The Ninth Circuit decision supports the argument that federal agencies cannot indiscriminately use the “sue and settle” strategy involving sweetheart lawsuits as a means to make substantive policy changes without going through rulemaking procedures. Even if a suit is not prearranged and an agency finds itself faced with an adverse court decision, it cannot solve its problem by agreeing to capitulate to the plaintiff if the demanded consent decree terms permanently and substantially change an agency rule. The Ninth Circuit decision has accomplished in small part what Congress is currently considering in the Sunshine for Regulatory Decrees and Settlements Act of 2013.
In the case of federal land managing agencies, the decision also means that the agencies and a plaintiff cannot make a deal through a consent decree to change the terms of a Forest Service forest plan or a BLM resource management plan. This does not mean the agencies are powerless to enter into a consent decree that involves changing a management plan. A consent decree that proposes rather than adopts a substantive change to a management plan would be legally sound. A consent decree is valid if it requires an agency to pursue a proposed change to the management plan through required plan amendment procedures or a proposed rule change following statutorily required rule making procedures. For example, a consent decree in which an agency agrees to consider an alternative to amend the management plan to prevent ground-disturbing activities on steep slopes as an alternative in an EIS circulated for public comment would be consistent with the Conservation Northwest decision. However, the consent decree would run afoul with Conservation Northwest if the decree committed the agency to prevent ground-disturbing activities on steep slopes under the terms of the decree. Likewise, a consent decree in which an agency agrees to consider modifying a rule through notice and comment procedures under the Administrative Procedure Act would likely survive attack, while a decree that makes a permanent rule change would not.

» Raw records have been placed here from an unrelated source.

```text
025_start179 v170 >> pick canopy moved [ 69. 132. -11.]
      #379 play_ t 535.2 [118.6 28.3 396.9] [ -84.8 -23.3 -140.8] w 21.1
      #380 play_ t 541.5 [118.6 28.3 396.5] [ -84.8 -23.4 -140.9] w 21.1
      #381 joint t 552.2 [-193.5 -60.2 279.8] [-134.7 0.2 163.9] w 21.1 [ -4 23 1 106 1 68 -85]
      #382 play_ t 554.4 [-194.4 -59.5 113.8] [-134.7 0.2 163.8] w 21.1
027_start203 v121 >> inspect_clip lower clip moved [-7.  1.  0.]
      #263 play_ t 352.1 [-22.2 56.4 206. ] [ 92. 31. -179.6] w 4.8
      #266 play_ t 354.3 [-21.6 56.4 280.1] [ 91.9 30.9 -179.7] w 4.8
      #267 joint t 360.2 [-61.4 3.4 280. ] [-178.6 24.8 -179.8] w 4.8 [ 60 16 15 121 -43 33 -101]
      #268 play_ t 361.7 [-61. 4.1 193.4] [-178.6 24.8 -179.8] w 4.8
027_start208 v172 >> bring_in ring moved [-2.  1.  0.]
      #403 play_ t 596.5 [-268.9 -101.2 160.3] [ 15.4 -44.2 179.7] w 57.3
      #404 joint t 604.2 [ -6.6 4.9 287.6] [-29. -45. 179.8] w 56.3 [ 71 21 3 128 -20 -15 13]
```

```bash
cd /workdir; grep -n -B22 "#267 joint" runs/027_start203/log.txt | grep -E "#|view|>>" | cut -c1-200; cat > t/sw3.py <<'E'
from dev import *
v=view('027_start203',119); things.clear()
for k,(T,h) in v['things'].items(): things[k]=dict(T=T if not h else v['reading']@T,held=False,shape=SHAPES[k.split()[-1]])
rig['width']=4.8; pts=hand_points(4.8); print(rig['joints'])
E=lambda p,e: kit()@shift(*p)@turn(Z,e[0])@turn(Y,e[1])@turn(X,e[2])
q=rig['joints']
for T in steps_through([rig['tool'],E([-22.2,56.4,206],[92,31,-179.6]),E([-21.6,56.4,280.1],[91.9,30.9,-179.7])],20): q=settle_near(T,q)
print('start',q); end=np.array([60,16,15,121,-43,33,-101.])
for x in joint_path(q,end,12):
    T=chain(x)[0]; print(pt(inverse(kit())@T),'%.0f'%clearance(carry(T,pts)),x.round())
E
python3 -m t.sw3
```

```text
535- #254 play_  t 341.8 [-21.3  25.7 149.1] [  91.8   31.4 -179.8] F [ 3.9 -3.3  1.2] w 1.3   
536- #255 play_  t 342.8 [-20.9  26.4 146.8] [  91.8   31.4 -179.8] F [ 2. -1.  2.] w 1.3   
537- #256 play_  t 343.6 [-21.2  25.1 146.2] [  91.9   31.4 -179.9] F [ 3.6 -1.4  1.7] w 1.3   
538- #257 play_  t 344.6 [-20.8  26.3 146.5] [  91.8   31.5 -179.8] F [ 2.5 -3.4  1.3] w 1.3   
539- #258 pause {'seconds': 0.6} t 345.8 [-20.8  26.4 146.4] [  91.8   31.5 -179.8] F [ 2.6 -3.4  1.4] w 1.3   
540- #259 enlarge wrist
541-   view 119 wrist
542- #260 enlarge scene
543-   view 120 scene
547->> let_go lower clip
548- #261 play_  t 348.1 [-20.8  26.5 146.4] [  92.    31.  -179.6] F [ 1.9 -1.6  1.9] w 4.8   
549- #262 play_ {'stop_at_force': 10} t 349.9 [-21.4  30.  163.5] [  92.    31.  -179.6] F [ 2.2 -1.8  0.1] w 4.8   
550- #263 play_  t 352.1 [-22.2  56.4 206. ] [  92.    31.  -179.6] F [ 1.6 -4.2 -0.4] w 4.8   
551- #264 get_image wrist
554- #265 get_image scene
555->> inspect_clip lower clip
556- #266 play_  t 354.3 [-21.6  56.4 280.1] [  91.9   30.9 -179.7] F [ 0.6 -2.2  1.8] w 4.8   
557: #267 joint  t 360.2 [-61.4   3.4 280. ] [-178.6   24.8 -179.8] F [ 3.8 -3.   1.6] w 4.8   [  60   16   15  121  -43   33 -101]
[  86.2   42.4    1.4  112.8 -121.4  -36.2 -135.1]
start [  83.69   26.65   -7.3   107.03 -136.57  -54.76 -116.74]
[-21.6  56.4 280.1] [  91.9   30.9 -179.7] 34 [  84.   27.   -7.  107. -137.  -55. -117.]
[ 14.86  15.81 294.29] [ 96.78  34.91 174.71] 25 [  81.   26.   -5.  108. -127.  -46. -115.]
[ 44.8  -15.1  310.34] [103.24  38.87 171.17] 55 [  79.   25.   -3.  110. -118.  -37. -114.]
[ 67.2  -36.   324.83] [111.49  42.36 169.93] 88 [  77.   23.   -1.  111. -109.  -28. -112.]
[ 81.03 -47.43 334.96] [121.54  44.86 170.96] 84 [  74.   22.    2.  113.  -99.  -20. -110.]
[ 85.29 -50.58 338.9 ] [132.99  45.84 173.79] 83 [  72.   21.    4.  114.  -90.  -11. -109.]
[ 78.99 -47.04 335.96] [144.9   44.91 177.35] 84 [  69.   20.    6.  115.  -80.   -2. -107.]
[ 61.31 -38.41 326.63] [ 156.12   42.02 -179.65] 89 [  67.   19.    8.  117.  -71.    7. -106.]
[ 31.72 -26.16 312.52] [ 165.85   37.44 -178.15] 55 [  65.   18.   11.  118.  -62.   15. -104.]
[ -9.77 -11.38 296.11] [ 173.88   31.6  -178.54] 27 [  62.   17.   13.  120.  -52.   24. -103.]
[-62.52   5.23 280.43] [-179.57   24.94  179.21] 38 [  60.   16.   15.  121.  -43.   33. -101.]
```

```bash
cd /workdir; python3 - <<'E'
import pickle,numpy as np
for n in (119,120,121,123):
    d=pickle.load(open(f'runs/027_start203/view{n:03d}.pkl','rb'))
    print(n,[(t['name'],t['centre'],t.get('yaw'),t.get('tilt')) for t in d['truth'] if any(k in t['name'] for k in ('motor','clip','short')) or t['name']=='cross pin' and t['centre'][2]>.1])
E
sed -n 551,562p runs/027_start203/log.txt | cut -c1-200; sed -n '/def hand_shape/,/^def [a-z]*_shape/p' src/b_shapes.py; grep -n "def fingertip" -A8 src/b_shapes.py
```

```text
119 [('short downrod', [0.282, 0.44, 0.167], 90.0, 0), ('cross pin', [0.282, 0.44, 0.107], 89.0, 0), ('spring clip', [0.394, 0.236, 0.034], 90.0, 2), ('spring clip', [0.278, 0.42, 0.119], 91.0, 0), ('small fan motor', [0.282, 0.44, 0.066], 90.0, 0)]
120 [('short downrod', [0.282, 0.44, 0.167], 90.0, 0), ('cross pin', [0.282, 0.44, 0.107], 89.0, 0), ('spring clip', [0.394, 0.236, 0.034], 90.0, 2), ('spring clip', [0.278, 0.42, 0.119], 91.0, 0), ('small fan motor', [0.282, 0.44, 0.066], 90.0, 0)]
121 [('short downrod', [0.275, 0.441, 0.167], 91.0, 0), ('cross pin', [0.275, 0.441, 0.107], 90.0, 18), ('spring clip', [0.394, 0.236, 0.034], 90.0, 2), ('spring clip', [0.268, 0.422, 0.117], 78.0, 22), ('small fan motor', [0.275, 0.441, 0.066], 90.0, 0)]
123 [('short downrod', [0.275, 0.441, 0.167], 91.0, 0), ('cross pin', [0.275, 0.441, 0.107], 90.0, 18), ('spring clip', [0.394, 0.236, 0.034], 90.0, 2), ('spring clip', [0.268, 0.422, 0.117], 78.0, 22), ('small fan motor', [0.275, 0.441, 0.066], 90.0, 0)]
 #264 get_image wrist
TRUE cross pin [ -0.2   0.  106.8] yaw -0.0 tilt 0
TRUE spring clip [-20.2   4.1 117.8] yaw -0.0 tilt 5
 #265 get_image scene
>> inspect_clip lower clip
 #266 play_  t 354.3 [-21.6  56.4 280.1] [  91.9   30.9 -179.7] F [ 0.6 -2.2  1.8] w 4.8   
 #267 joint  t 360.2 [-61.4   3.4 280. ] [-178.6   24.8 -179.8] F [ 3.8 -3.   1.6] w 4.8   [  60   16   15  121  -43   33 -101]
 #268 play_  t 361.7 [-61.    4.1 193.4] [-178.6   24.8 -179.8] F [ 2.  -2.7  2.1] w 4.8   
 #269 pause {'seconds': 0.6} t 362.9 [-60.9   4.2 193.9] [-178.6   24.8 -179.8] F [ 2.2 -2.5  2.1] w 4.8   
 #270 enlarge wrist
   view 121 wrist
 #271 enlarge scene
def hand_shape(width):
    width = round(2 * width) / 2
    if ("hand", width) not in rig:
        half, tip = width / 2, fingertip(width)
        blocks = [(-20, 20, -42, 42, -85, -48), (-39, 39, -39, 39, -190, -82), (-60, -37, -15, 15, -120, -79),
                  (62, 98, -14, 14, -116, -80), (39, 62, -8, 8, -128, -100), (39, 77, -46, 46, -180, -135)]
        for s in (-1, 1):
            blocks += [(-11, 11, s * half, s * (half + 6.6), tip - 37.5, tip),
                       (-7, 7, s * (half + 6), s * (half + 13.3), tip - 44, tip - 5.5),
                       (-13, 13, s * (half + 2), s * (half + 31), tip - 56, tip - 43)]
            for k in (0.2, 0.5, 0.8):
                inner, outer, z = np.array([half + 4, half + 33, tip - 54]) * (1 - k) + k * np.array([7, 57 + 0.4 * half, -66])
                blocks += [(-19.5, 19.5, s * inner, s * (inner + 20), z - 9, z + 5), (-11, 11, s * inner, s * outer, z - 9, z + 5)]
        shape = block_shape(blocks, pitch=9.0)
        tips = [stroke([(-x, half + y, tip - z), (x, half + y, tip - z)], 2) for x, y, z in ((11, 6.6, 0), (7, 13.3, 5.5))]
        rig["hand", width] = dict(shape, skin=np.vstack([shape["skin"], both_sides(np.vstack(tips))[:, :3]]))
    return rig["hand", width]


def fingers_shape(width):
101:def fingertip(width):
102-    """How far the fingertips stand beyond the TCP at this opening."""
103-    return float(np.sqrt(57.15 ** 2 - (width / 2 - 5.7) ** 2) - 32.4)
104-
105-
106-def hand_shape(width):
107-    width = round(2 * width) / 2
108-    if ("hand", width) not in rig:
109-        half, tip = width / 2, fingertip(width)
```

The Conservation Northwest decision will also provide a basis to challenge an agency’s de facto amendment to management plans through internal administrative action without following procedures for public input. Agencies are often tempted to abandon (or revise) provisions of their management plans internally in response to new information or changed thinking about resource management to avoid cumbersome plan amendment and public participation procedures, particularly with resource management plans that have been in place for a decade or more. For example, an agency decision to expand restrictions on the location or type of grazing, timber harvest, or oil and gas leasing areas beyond the provisions of a management plan is not uncommon. However, the Conservation Northwest decision will make these internal agency changes more vulnerable to challenge in the future.